Comment Shock and awe (Score 3, Interesting) 227
If you enjoy being depressed, you may want to read "The Next Bubble", an article in Harper's by Eric Janszen from February 2008. He predicted this green bubble over a year ago, and it's a pretty grim prediction:
Supporting this alternative-energy bubble will be a boom in infrastructure--transportation and communications systems, water, and power. (...) Of course, alternative energy and the improvement of our infrastructure are both necessary for our national well-being; and therein lies the danger: hyperinflations, in the long run, are always destructive.
Sound something like recent legislation? Then comes the bad news:
The next bubble must be large enough to recover the losses from the housing bubble collapse. How bad will it be?

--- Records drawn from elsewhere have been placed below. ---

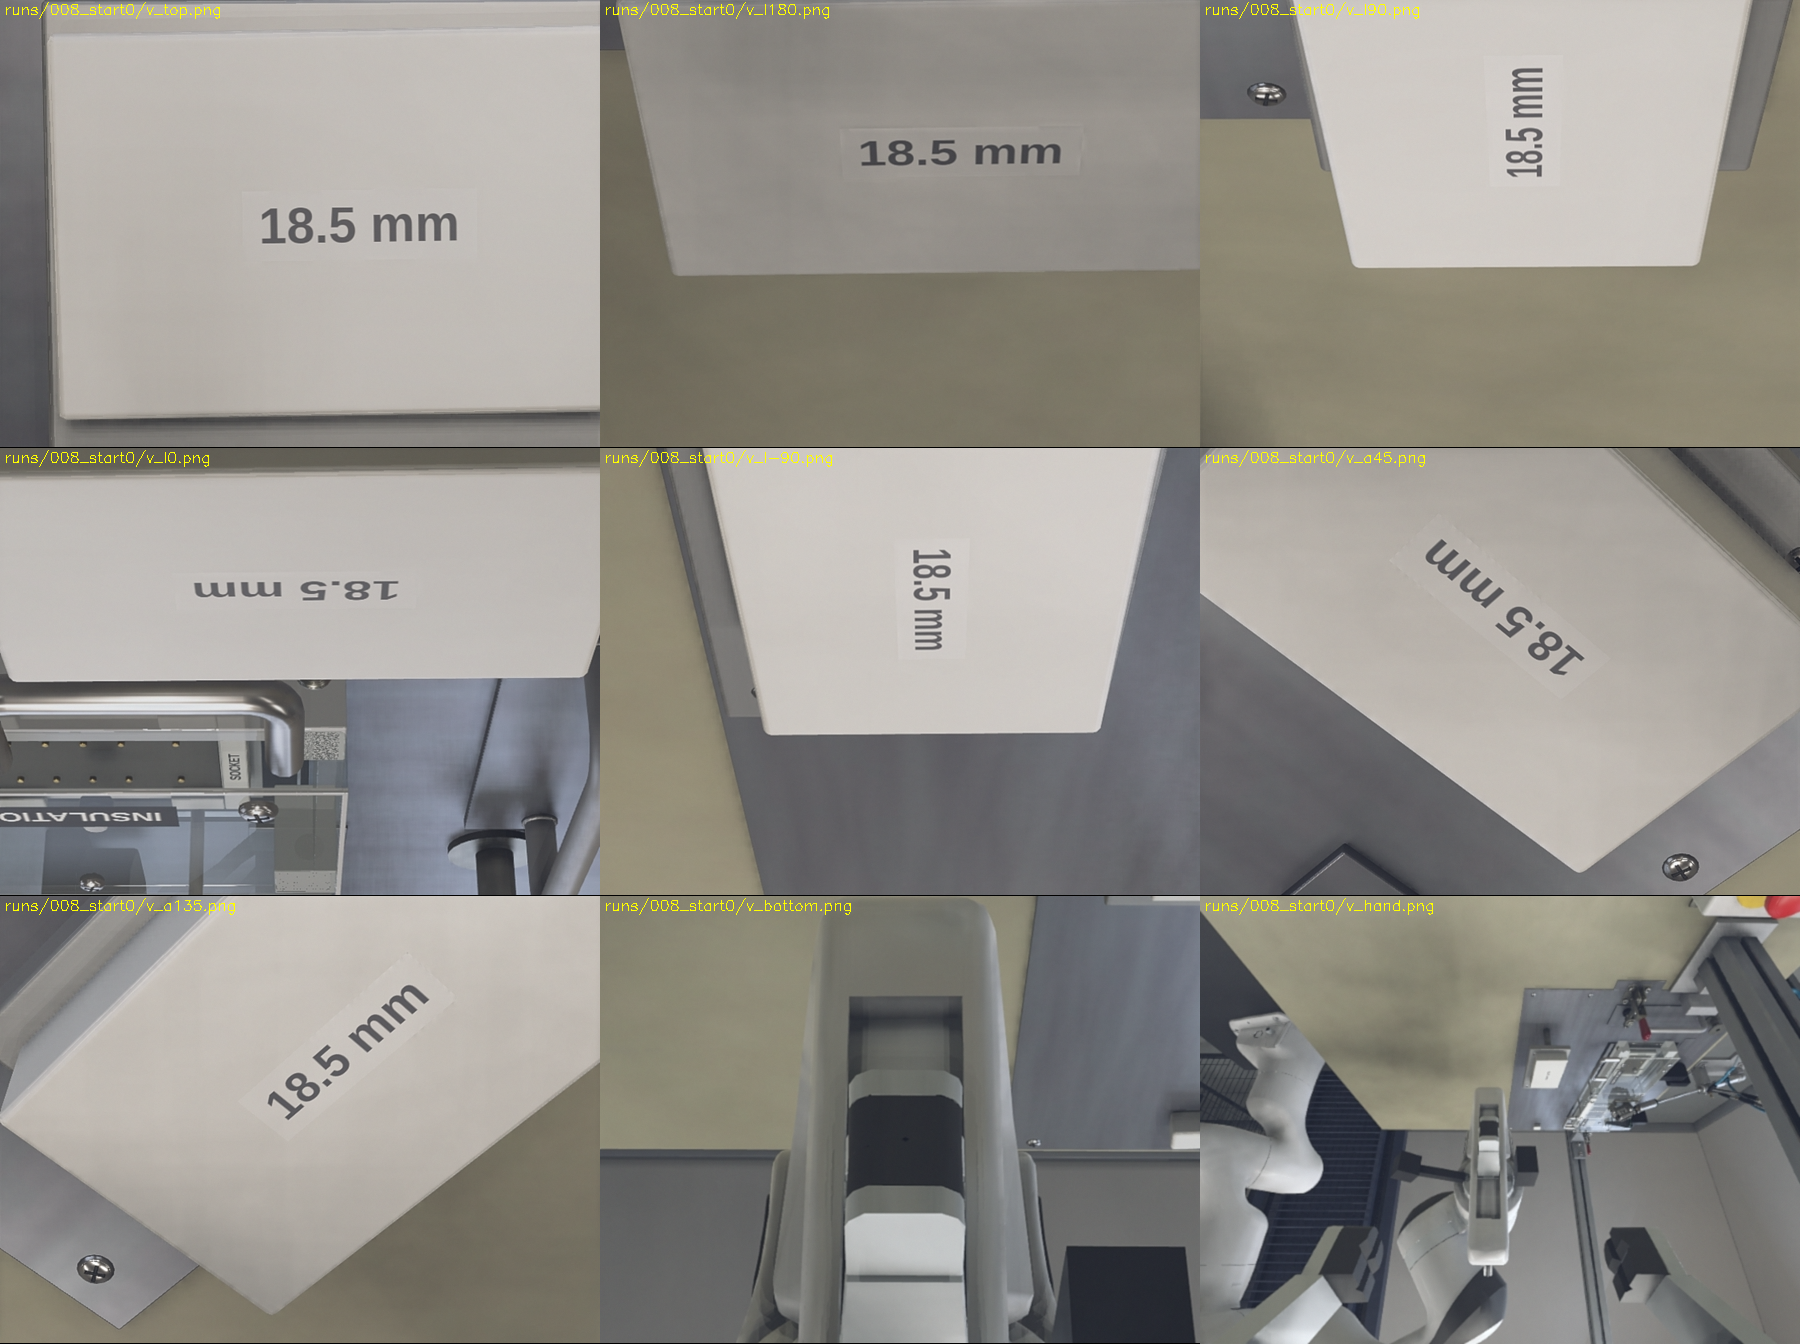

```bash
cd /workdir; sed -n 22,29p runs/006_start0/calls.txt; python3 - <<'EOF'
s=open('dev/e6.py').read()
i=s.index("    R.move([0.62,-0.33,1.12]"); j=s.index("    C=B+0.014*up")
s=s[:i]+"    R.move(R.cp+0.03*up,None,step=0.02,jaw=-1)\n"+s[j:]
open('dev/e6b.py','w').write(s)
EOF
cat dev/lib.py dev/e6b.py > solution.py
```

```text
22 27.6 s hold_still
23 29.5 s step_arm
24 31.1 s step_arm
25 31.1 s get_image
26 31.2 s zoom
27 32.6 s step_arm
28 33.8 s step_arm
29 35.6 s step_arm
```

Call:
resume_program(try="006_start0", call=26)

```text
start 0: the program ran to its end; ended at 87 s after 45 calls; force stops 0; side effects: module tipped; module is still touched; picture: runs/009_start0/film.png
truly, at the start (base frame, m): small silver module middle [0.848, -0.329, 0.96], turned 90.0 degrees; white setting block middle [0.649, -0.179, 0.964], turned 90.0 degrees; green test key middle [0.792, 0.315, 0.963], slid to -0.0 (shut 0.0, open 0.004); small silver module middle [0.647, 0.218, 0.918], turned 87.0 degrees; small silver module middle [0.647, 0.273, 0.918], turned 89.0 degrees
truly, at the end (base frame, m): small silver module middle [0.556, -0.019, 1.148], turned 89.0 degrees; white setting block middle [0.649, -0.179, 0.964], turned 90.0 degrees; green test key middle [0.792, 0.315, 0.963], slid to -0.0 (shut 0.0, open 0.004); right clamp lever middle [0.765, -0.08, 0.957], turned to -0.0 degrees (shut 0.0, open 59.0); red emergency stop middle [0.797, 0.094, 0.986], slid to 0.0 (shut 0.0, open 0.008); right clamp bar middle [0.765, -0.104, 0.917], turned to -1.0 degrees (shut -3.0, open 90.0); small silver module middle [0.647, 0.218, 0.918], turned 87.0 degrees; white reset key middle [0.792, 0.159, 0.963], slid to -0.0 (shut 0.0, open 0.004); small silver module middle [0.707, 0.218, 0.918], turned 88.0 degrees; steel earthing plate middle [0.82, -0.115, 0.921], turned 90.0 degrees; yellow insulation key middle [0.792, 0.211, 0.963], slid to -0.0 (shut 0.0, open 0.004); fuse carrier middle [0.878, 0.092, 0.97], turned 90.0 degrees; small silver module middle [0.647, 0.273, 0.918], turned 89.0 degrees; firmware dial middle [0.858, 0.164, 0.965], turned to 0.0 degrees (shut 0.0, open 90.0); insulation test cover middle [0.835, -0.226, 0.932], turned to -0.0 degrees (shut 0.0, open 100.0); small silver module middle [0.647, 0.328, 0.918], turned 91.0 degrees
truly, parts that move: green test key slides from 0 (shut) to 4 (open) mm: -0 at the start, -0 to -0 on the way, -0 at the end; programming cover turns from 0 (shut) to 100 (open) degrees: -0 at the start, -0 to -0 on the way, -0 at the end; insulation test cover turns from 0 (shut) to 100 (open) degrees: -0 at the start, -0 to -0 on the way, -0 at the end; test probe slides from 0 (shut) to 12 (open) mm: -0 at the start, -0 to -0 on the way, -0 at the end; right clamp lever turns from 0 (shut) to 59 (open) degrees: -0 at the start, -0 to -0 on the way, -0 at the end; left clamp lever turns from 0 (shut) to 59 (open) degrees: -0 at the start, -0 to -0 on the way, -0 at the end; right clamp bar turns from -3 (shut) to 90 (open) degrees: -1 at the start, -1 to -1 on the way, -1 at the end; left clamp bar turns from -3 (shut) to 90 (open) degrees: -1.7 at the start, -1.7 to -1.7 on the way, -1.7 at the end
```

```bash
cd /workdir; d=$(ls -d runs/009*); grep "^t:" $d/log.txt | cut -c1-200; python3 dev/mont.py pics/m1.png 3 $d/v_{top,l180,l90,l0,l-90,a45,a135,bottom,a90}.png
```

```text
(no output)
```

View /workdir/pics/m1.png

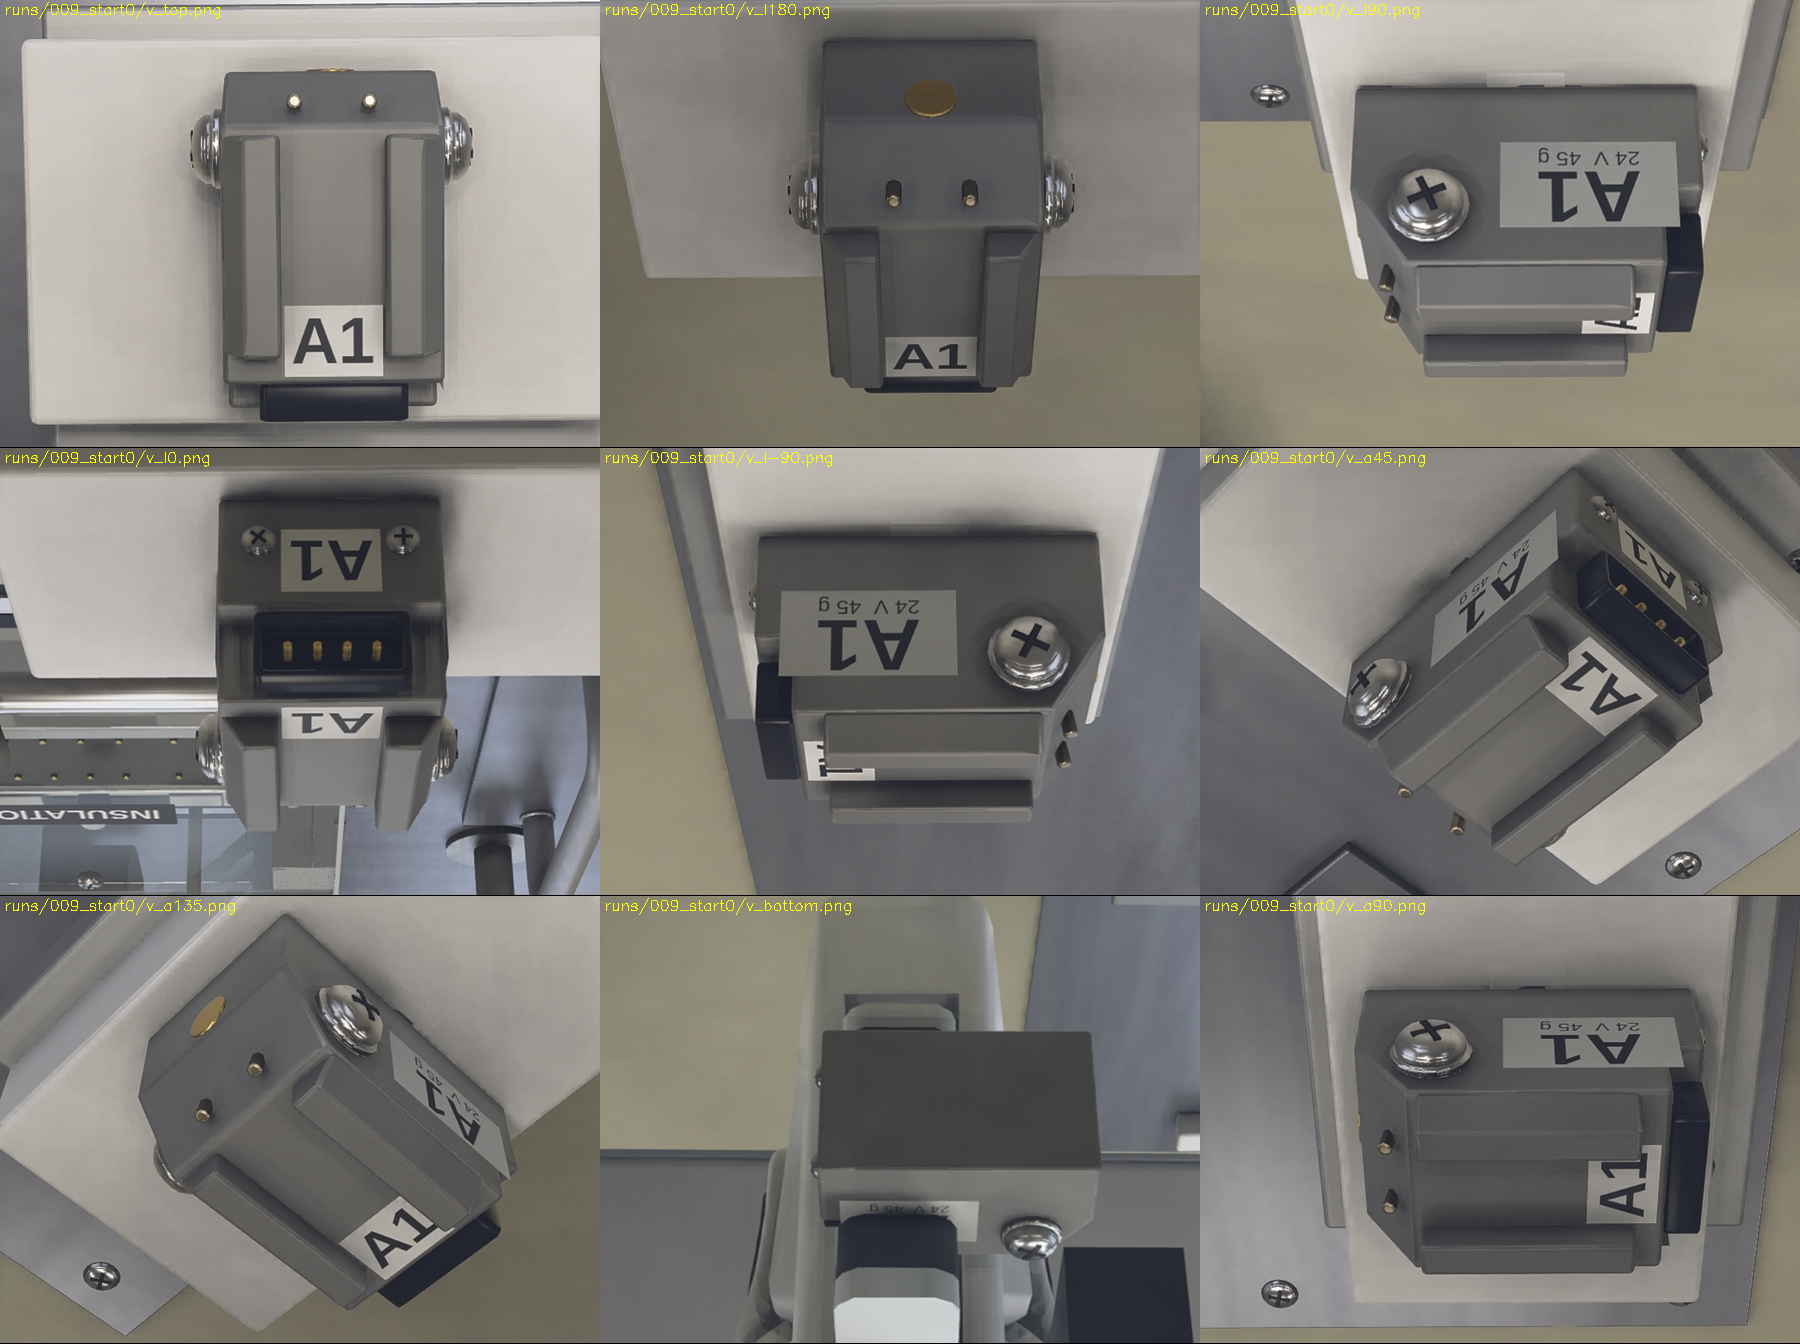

Some rough calculations: the gross market value of all enterprises needed to develop hydroelectric power, geothermal energy, nuclear energy, wind farms, solar power, and hydrogen-powered fuel-cell technology--and the infrastructure to support it--is somewhere between $2 trillion and $4 trillion; assuming the bubble can get started, the hyperinflated fictitious value could add another $12 trillion. In a hyperinflation, infrastructure upgrades will accelerate, with plenty of opportunity for big government contractors fleeing the declining market in Iraq. Thus, we can expect to see the creation of another $8 trillion in fictitious value, which gives us an estimate of $20 trillion in speculative wealth, money that inevitably will be employed to increase share prices rather than to deliver "energy security." When the bubble finally bursts, we will be left to mop up after yet another devastated industry. FIRE, meanwhile, will already be engineering its next opportunity. Given the current state of our economy, the only thing worse than a new bubble would be its absence.
Yes, you should read the whole article. It'll take some time, but you'll come away with a better understanding of how our global economy works these days.
ObCredit: I found this article via Memestreams.